Ciri khasnya, sebagian masyarakatnya memiliki pendidikan dengan standar yang baik, banyak memiliki pekerja berpengetahuan, menggunakan teknologi informasi dan komunikasi serta memiliki akses pada sumber pengetahuan.

Selain itu berkembang banyak organisasi dan insitusi intelijen yang memiliki informasi dan solusi persoalan dalam bentuk dijital, para ahli dan konsultan menjadi kelompok strategis yang dibutuhkan dalam masyarakat. Ciri khas masyarakat jenis ini dijumpai pada masyarakat yang memiliki industri dan teknologi maju seperti Jepang, negara-negara Eropa dan Amerika Serikat.

Evers mencatat, sejak 1991 PM Malaysia Mahathir Mohammad sudah mencetuskan pentingnya ilmu pengetahuan dalam mendorong pembangunan di negara tersebut. Menurut Mahathir, pengetahuan adalah kunci kesejahteraan.

Itulah sebabnya tidak mengherankan kalau dalam Wawasan Malaysia 2020, Mahatir memberi penekanan pada kemajuan teknologi dan informasi. Itu juga alasan mengapa Malaysia berani menginvestasikan dana yang begitu besar untuk membangun "Super Multi Media Corridor". Kendati belum semaju Singapura, Malaysia sudah mengarahkan diri pada jalan yang benar.

Tentang Singapura, sebagai sayap pasar ekonomi AS di Asia Tenggara, negara tersebut sudah selangkah lebih jauh. Pengembangan teknologi dan informasi menjadikan negara itu sangat efisien dalam mengelola dirinya sebagai pemain utama di bidang ekonomi jasa.

Soal arah yang ditempuh Malaysia, sejumlah data berikut bisa memberikan bukti. Sampai dengan 2000, jumlah rata-rata pengguna PC (personal computer) di antara 1000 orang di Malaysia mencapai angka 100. Sementara rata-rata negara lain di Asia Tenggara, termasuk Indonesia, masih berada di bawah angka 20.

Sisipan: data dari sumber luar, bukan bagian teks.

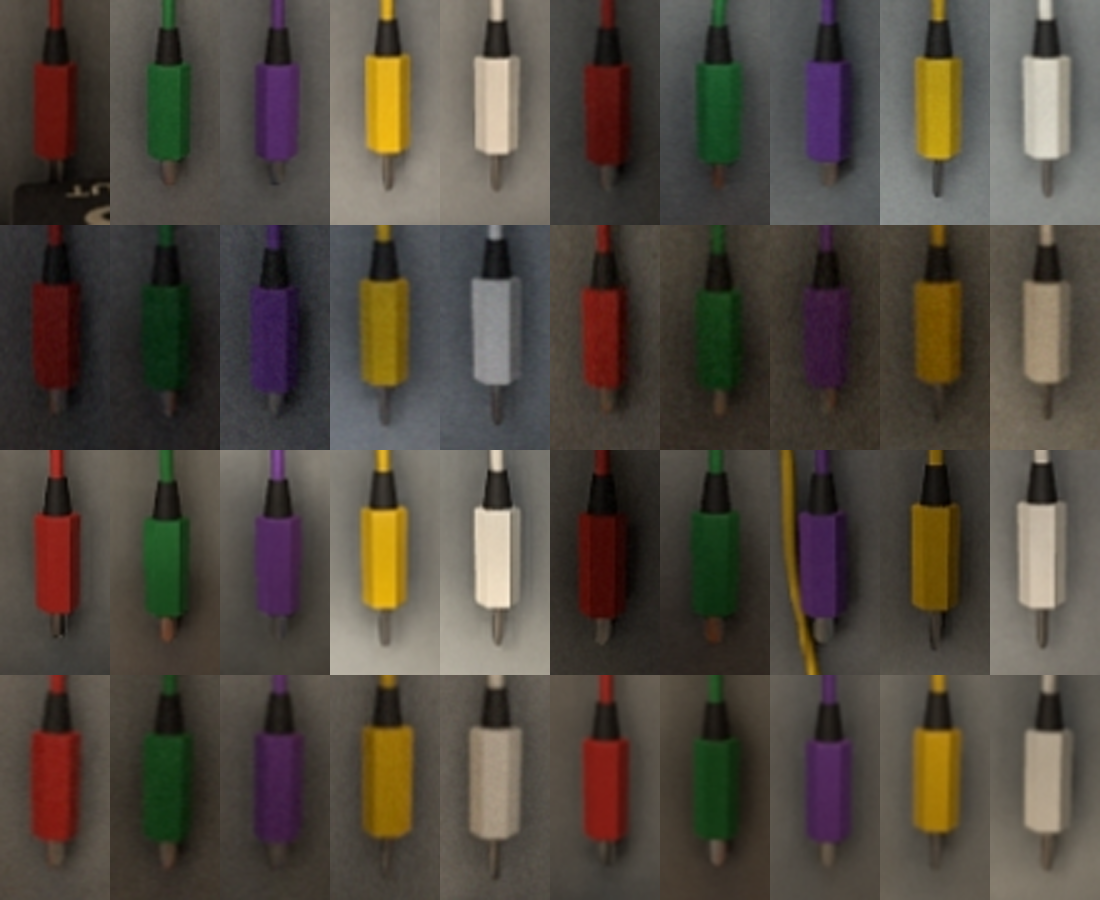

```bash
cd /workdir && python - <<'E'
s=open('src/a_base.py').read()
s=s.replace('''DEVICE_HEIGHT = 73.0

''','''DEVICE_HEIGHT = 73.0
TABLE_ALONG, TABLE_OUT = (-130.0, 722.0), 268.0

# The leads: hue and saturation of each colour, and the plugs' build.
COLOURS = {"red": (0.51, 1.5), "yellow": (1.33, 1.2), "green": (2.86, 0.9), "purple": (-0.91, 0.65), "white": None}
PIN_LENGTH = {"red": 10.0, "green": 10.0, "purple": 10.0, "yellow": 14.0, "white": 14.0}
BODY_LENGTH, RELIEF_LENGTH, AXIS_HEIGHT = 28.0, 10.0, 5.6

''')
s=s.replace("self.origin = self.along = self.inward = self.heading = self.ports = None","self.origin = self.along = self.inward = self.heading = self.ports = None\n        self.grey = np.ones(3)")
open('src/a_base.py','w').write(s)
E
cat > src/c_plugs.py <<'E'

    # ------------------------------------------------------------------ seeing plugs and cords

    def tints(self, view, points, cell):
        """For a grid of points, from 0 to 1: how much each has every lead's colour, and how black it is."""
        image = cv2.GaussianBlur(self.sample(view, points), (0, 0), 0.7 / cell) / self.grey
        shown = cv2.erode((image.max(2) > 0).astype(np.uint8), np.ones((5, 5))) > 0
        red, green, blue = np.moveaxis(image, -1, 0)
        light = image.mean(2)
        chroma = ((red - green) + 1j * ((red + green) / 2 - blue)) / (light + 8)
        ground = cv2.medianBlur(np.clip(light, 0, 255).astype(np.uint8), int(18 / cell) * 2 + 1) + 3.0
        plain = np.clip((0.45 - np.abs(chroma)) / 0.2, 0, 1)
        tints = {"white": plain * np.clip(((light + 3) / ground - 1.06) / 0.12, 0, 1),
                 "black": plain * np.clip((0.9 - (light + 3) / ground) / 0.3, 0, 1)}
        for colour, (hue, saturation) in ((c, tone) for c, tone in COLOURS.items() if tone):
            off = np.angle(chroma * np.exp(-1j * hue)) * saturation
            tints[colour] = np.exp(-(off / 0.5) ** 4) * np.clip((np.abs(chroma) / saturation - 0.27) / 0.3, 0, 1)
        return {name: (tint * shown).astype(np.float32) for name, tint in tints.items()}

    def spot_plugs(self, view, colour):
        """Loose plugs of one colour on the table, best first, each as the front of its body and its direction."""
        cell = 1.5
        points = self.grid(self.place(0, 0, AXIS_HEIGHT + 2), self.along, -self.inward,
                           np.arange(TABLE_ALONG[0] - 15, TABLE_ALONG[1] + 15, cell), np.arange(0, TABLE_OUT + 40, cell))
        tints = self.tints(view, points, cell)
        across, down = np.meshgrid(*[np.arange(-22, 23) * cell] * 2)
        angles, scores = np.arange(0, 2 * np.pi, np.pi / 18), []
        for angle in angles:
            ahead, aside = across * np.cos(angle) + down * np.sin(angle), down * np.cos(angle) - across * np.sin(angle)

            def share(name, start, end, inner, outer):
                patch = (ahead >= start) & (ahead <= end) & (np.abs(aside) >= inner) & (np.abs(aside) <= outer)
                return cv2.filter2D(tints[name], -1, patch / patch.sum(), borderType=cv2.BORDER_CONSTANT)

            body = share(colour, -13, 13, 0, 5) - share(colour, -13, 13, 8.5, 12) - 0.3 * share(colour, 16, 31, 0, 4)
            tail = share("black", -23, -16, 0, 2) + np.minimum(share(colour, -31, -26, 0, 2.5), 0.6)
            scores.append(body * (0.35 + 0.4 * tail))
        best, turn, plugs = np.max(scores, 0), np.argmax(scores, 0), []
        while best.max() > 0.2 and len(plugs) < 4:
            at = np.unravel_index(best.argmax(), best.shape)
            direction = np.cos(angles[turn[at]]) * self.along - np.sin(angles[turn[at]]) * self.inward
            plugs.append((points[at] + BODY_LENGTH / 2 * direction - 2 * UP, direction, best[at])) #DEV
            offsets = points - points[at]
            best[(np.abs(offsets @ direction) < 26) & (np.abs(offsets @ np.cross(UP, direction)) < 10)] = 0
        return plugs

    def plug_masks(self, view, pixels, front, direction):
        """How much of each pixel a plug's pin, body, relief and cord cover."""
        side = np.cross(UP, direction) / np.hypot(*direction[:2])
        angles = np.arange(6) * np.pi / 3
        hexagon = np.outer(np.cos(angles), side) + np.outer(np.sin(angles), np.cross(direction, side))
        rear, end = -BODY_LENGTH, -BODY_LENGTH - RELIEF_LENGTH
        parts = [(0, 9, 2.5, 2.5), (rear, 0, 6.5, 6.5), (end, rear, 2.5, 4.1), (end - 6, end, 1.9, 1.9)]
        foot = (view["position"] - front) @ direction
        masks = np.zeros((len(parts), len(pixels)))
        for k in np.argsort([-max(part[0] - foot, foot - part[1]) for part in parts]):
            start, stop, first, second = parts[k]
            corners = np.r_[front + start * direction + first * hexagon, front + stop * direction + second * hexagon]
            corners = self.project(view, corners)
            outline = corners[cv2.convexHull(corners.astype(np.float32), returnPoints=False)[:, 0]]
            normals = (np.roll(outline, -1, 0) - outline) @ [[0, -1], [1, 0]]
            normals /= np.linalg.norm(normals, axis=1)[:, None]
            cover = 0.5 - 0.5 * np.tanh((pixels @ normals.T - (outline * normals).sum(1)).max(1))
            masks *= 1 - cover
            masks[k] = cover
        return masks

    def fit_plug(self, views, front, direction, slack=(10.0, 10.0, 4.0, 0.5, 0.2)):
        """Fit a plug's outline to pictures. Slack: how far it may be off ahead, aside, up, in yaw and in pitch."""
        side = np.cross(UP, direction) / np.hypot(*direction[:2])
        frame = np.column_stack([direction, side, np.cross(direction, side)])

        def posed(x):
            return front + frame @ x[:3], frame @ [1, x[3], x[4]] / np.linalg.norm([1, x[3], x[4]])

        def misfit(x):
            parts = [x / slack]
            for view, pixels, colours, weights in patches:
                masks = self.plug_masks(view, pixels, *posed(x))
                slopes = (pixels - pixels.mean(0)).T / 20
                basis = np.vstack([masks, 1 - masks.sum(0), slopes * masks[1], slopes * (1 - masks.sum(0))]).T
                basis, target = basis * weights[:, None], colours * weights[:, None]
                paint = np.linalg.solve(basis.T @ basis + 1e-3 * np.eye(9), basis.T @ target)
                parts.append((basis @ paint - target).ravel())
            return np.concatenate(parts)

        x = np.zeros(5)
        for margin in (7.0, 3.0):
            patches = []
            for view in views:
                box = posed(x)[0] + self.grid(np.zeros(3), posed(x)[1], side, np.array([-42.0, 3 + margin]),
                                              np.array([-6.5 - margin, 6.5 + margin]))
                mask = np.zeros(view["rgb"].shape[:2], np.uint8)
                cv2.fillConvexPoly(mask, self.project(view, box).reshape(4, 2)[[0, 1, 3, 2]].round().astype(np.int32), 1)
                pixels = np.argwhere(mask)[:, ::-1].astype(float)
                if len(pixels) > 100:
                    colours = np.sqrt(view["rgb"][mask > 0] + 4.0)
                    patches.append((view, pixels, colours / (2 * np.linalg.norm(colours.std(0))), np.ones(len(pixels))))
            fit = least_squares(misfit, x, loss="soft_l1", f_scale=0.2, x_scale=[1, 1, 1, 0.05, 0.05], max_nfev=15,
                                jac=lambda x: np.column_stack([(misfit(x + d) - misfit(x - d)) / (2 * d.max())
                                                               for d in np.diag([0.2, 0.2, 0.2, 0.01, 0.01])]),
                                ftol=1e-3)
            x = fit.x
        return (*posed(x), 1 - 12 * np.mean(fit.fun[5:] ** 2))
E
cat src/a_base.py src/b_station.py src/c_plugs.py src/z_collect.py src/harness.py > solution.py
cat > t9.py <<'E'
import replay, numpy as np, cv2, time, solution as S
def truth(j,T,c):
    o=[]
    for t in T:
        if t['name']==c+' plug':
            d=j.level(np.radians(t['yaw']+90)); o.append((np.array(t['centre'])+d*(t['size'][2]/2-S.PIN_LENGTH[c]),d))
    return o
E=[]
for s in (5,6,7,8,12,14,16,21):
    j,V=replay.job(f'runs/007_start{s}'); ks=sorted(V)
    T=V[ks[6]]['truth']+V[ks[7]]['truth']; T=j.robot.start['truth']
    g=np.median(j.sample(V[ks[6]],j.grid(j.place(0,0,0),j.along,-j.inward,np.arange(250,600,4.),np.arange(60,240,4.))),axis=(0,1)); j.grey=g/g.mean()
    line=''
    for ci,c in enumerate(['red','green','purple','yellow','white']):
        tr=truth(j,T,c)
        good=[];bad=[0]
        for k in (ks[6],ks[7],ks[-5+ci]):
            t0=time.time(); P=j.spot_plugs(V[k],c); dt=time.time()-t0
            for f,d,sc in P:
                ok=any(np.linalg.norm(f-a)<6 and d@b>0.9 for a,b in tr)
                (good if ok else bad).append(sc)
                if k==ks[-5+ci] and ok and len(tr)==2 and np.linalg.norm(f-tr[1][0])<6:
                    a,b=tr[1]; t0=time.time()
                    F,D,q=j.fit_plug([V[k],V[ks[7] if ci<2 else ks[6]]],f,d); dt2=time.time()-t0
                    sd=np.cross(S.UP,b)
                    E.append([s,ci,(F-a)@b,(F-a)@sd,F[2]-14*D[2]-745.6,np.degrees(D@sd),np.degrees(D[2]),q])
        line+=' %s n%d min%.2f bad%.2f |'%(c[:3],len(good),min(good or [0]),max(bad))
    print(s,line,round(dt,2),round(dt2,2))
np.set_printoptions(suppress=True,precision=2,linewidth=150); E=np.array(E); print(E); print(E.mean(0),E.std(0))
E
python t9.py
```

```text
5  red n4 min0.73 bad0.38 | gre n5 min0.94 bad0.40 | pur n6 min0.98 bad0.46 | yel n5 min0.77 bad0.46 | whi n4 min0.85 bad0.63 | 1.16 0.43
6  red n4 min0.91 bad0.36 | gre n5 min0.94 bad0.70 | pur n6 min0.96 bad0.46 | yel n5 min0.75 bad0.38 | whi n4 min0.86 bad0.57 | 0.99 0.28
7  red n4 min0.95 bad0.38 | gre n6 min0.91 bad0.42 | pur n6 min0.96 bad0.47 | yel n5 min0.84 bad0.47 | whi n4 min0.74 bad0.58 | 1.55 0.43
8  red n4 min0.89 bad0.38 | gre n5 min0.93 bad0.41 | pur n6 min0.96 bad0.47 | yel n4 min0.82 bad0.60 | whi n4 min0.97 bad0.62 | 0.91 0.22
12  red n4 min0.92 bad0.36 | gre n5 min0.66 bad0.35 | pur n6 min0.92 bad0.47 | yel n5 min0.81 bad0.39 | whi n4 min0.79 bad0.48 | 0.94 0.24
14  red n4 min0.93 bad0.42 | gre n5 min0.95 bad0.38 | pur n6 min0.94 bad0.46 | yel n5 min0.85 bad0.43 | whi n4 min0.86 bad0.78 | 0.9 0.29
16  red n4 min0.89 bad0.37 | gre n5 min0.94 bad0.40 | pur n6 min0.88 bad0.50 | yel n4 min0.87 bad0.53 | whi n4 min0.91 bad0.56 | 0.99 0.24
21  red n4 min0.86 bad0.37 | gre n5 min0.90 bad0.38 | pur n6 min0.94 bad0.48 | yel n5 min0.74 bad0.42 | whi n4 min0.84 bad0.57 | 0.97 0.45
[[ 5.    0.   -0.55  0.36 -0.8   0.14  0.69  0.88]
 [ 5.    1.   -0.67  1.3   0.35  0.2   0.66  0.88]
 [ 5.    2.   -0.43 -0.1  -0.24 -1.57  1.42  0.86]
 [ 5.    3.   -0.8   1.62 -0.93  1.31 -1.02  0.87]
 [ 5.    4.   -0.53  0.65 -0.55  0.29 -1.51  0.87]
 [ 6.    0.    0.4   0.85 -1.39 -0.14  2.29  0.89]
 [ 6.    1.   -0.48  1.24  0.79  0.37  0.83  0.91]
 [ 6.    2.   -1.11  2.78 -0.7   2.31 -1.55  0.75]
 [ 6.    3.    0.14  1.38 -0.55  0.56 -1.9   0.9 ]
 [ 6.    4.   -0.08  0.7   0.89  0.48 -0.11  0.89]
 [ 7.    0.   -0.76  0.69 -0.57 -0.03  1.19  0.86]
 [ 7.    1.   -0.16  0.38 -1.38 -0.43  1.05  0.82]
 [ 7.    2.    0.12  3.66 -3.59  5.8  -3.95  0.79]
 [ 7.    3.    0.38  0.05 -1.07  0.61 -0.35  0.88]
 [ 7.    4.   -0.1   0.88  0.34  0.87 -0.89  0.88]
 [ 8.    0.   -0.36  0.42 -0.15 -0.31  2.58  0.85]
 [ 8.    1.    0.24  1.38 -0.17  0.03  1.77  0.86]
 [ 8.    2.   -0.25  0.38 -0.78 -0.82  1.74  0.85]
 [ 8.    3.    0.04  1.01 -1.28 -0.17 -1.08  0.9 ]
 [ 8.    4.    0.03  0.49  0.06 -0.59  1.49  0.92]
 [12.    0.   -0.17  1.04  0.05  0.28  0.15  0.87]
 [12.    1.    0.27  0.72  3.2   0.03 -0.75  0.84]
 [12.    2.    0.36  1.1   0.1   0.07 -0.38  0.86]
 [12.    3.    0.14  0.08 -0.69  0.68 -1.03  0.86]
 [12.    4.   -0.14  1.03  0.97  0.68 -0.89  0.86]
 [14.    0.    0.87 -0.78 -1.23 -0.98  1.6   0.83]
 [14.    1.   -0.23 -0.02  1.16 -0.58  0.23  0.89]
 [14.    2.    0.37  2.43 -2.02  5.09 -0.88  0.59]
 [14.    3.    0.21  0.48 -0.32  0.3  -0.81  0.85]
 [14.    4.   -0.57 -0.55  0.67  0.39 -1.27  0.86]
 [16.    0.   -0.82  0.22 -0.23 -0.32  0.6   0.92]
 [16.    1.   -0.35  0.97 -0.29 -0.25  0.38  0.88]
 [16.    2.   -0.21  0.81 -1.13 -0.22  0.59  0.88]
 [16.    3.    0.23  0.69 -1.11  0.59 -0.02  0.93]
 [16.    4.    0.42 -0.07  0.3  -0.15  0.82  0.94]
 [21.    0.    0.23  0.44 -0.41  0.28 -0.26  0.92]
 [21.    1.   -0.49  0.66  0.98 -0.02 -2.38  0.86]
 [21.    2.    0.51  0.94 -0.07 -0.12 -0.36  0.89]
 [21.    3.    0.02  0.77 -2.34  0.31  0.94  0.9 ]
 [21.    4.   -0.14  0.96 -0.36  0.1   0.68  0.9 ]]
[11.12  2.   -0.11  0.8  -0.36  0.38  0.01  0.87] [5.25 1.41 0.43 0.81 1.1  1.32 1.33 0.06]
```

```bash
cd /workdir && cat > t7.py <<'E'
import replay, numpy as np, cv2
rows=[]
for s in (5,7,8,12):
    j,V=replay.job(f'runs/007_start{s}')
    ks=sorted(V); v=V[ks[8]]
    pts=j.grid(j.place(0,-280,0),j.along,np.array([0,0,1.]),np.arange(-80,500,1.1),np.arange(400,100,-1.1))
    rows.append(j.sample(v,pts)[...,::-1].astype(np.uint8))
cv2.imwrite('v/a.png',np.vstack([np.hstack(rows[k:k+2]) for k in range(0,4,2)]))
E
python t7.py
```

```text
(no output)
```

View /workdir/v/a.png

Memang dibandingkan dengan negara Eropa, Jepang atau Korea Selatan, apa yang dicapai Malaysia belumlah signifikan. Misalnya saja dalam soal jumlah peneliti. Pada 1995 dan 1996 misalnya, jumlah rata-rata peneliti di Malaysia masih berada di bawah 500 orang per satu juta penduduk.

Korea Selatan mencatat angka sekitar 2500 per satu juta penduduk, Belanda juga sekitar 2.500 dan Jerman mencapai angka tertinggi, yaitu sekitar 3.000.